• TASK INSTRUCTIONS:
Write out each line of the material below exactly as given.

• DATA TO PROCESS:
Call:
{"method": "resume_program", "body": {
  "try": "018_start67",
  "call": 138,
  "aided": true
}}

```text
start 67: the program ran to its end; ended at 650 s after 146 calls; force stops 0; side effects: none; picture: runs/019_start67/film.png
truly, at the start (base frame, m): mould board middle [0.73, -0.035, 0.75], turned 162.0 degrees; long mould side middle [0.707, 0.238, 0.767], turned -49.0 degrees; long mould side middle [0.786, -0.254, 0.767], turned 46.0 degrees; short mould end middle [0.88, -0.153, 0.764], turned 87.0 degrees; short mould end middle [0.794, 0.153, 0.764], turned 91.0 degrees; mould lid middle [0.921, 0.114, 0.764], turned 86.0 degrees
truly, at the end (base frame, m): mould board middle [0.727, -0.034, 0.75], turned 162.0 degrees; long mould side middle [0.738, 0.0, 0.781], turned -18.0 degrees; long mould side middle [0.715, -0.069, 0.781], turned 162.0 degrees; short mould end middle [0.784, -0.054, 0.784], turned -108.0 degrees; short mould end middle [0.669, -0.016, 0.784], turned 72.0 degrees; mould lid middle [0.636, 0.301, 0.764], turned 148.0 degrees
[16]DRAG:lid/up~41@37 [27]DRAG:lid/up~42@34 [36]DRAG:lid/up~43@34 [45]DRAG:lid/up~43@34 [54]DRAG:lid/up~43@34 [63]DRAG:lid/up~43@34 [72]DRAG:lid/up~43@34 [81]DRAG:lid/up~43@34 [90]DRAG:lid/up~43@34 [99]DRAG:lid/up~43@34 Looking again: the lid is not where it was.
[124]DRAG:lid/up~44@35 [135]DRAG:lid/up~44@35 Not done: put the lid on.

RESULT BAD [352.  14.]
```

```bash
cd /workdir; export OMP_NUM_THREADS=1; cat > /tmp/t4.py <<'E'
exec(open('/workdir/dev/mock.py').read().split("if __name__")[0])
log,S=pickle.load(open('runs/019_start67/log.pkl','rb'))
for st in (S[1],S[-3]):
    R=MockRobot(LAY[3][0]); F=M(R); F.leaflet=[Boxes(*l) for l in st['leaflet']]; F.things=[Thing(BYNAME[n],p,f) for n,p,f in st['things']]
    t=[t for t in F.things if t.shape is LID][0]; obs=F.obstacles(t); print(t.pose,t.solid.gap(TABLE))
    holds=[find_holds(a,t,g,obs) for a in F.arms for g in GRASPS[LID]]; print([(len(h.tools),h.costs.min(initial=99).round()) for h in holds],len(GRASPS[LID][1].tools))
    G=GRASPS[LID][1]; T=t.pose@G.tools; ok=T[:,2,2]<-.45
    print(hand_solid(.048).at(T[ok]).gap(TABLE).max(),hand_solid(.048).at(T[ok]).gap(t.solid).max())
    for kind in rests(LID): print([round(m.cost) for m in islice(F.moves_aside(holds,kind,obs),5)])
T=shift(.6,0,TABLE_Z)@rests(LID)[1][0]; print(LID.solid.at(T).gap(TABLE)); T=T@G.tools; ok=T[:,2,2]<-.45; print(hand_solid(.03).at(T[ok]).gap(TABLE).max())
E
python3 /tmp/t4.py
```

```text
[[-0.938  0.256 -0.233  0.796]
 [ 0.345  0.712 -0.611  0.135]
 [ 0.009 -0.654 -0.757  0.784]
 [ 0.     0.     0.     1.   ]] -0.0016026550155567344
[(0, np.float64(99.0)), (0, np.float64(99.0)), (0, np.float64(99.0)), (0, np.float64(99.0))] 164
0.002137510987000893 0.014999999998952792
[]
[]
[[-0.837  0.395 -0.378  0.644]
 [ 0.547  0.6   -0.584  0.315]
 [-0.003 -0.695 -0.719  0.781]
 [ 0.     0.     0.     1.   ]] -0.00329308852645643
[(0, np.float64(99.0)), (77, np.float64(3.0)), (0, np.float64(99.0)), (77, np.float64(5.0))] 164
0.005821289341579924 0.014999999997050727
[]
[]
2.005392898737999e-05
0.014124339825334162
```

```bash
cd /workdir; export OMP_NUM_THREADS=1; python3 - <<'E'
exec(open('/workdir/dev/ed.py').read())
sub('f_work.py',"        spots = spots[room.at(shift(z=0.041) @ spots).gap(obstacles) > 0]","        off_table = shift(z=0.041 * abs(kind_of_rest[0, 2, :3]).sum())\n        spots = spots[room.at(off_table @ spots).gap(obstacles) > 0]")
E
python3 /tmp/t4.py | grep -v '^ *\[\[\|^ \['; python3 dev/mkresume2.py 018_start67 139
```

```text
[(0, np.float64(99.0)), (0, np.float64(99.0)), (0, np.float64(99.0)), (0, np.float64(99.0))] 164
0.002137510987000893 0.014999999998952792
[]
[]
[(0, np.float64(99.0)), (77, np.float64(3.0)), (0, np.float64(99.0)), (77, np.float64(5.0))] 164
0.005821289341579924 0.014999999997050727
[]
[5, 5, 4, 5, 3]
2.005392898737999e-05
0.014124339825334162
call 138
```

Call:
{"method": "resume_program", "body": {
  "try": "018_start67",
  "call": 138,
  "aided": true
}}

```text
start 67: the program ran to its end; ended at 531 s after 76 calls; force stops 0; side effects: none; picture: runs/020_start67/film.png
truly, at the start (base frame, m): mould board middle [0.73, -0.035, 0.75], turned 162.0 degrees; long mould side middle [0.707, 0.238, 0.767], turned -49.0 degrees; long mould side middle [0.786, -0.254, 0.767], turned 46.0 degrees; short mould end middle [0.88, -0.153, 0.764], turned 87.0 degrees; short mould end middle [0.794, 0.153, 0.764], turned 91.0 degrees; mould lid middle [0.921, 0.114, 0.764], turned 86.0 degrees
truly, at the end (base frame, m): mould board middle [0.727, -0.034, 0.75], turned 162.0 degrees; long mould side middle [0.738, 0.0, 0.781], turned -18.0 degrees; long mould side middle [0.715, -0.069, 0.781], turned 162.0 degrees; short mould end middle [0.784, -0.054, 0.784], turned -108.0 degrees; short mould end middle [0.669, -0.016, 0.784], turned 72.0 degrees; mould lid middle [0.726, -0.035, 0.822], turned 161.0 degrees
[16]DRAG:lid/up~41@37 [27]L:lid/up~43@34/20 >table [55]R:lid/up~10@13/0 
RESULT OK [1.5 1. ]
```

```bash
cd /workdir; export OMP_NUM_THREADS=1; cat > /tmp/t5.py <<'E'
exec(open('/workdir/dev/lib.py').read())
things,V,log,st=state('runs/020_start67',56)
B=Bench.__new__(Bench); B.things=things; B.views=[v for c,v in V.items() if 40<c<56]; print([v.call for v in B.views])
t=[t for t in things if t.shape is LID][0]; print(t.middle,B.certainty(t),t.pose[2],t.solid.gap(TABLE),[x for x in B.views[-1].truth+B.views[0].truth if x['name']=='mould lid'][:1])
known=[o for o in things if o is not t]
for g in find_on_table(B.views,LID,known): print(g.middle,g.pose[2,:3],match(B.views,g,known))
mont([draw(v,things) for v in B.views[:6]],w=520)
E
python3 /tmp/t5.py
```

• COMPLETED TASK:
Call:
{"method": "resume_program", "body": {
  "try": "018_start67",
  "call": 138,
  "aided": true
}}

```text
start 67: the program ran to its end; ended at 650 s after 146 calls; force stops 0; side effects: none; picture: runs/019_start67/film.png
truly, at the start (base frame, m): mould board middle [0.73, -0.035, 0.75], turned 162.0 degrees; long mould side middle [0.707, 0.238, 0.767], turned -49.0 degrees; long mould side middle [0.786, -0.254, 0.767], turned 46.0 degrees; short mould end middle [0.88, -0.153, 0.764], turned 87.0 degrees; short mould end middle [0.794, 0.153, 0.764], turned 91.0 degrees; mould lid middle [0.921, 0.114, 0.764], turned 86.0 degrees
truly, at the end (base frame, m): mould board middle [0.727, -0.034, 0.75], turned 162.0 degrees; long mould side middle [0.738, 0.0, 0.781], turned -18.0 degrees; long mould side middle [0.715, -0.069, 0.781], turned 162.0 degrees; short mould end middle [0.784, -0.054, 0.784], turned -108.0 degrees; short mould end middle [0.669, -0.016, 0.784], turned 72.0 degrees; mould lid middle [0.636, 0.301, 0.764], turned 148.0 degrees
[16]DRAG:lid/up~41@37 [27]DRAG:lid/up~42@34 [36]DRAG:lid/up~43@34 [45]DRAG:lid/up~43@34 [54]DRAG:lid/up~43@34 [63]DRAG:lid/up~43@34 [72]DRAG:lid/up~43@34 [81]DRAG:lid/up~43@34 [90]DRAG:lid/up~43@34 [99]DRAG:lid/up~43@34 Looking again: the lid is not where it was.
[124]DRAG:lid/up~44@35 [135]DRAG:lid/up~44@35 Not done: put the lid on.

RESULT BAD [352.  14.]
```

```bash
cd /workdir; export OMP_NUM_THREADS=1; cat > /tmp/t4.py <<'E'
exec(open('/workdir/dev/mock.py').read().split("if __name__")[0])
log,S=pickle.load(open('runs/019_start67/log.pkl','rb'))
for st in (S[1],S[-3]):
    R=MockRobot(LAY[3][0]); F=M(R); F.leaflet=[Boxes(*l) for l in st['leaflet']]; F.things=[Thing(BYNAME[n],p,f) for n,p,f in st['things']]
    t=[t for t in F.things if t.shape is LID][0]; obs=F.obstacles(t); print(t.pose,t.solid.gap(TABLE))
    holds=[find_holds(a,t,g,obs) for a in F.arms for g in GRASPS[LID]]; print([(len(h.tools),h.costs.min(initial=99).round()) for h in holds],len(GRASPS[LID][1].tools))
    G=GRASPS[LID][1]; T=t.pose@G.tools; ok=T[:,2,2]<-.45
    print(hand_solid(.048).at(T[ok]).gap(TABLE).max(),hand_solid(.048).at(T[ok]).gap(t.solid).max())
    for kind in rests(LID): print([round(m.cost) for m in islice(F.moves_aside(holds,kind,obs),5)])
T=shift(.6,0,TABLE_Z)@rests(LID)[1][0]; print(LID.solid.at(T).gap(TABLE)); T=T@G.tools; ok=T[:,2,2]<-.45; print(hand_solid(.03).at(T[ok]).gap(TABLE).max())
E
python3 /tmp/t4.py
```

```text
[[-0.938  0.256 -0.233  0.796]
 [ 0.345  0.712 -0.611  0.135]
 [ 0.009 -0.654 -0.757  0.784]
 [ 0.     0.     0.     1.   ]] -0.0016026550155567344
[(0, np.float64(99.0)), (0, np.float64(99.0)), (0, np.float64(99.0)), (0, np.float64(99.0))] 164
0.002137510987000893 0.014999999998952792
[]
[]
[[-0.837  0.395 -0.378  0.644]
 [ 0.547  0.6   -0.584  0.315]
 [-0.003 -0.695 -0.719  0.781]
 [ 0.     0.     0.     1.   ]] -0.00329308852645643
[(0, np.float64(99.0)), (77, np.float64(3.0)), (0, np.float64(99.0)), (77, np.float64(5.0))] 164
0.005821289341579924 0.014999999997050727
[]
[]
2.005392898737999e-05
0.014124339825334162
```

```bash
cd /workdir; export OMP_NUM_THREADS=1; python3 - <<'E'
exec(open('/workdir/dev/ed.py').read())
sub('f_work.py',"        spots = spots[room.at(shift(z=0.041) @ spots).gap(obstacles) > 0]","        off_table = shift(z=0.041 * abs(kind_of_rest[0, 2, :3]).sum())\n        spots = spots[room.at(off_table @ spots).gap(obstacles) > 0]")
E
python3 /tmp/t4.py | grep -v '^ *\[\[\|^ \['; python3 dev/mkresume2.py 018_start67 139
```

```text
[(0, np.float64(99.0)), (0, np.float64(99.0)), (0, np.float64(99.0)), (0, np.float64(99.0))] 164
0.002137510987000893 0.014999999998952792
[]
[]
[(0, np.float64(99.0)), (77, np.float64(3.0)), (0, np.float64(99.0)), (77, np.float64(5.0))] 164
0.005821289341579924 0.014999999997050727
[]
[5, 5, 4, 5, 3]
2.005392898737999e-05
0.014124339825334162
call 138
```

Call:
{"method": "resume_program", "body": {
  "try": "018_start67",
  "call": 138,
  "aided": true
}}

```text
start 67: the program ran to its end; ended at 531 s after 76 calls; force stops 0; side effects: none; picture: runs/020_start67/film.png
truly, at the start (base frame, m): mould board middle [0.73, -0.035, 0.75], turned 162.0 degrees; long mould side middle [0.707, 0.238, 0.767], turned -49.0 degrees; long mould side middle [0.786, -0.254, 0.767], turned 46.0 degrees; short mould end middle [0.88, -0.153, 0.764], turned 87.0 degrees; short mould end middle [0.794, 0.153, 0.764], turned 91.0 degrees; mould lid middle [0.921, 0.114, 0.764], turned 86.0 degrees
truly, at the end (base frame, m): mould board middle [0.727, -0.034, 0.75], turned 162.0 degrees; long mould side middle [0.738, 0.0, 0.781], turned -18.0 degrees; long mould side middle [0.715, -0.069, 0.781], turned 162.0 degrees; short mould end middle [0.784, -0.054, 0.784], turned -108.0 degrees; short mould end middle [0.669, -0.016, 0.784], turned 72.0 degrees; mould lid middle [0.726, -0.035, 0.822], turned 161.0 degrees
[16]DRAG:lid/up~41@37 [27]L:lid/up~43@34/20 >table [55]R:lid/up~10@13/0 
RESULT OK [1.5 1. ]
```

```bash
cd /workdir; export OMP_NUM_THREADS=1; cat > /tmp/t5.py <<'E'
exec(open('/workdir/dev/lib.py').read())
things,V,log,st=state('runs/020_start67',56)
B=Bench.__new__(Bench); B.things=things; B.views=[v for c,v in V.items() if 40<c<56]; print([v.call for v in B.views])
t=[t for t in things if t.shape is LID][0]; print(t.middle,B.certainty(t),t.pose[2],t.solid.gap(TABLE),[x for x in B.views[-1].truth+B.views[0].truth if x['name']=='mould lid'][:1])
known=[o for o in things if o is not t]
for g in find_on_table(B.views,LID,known): print(g.middle,g.pose[2,:3],match(B.views,g,known))
mont([draw(v,things) for v in B.views[:6]],w=520)
E
python3 /tmp/t5.py
```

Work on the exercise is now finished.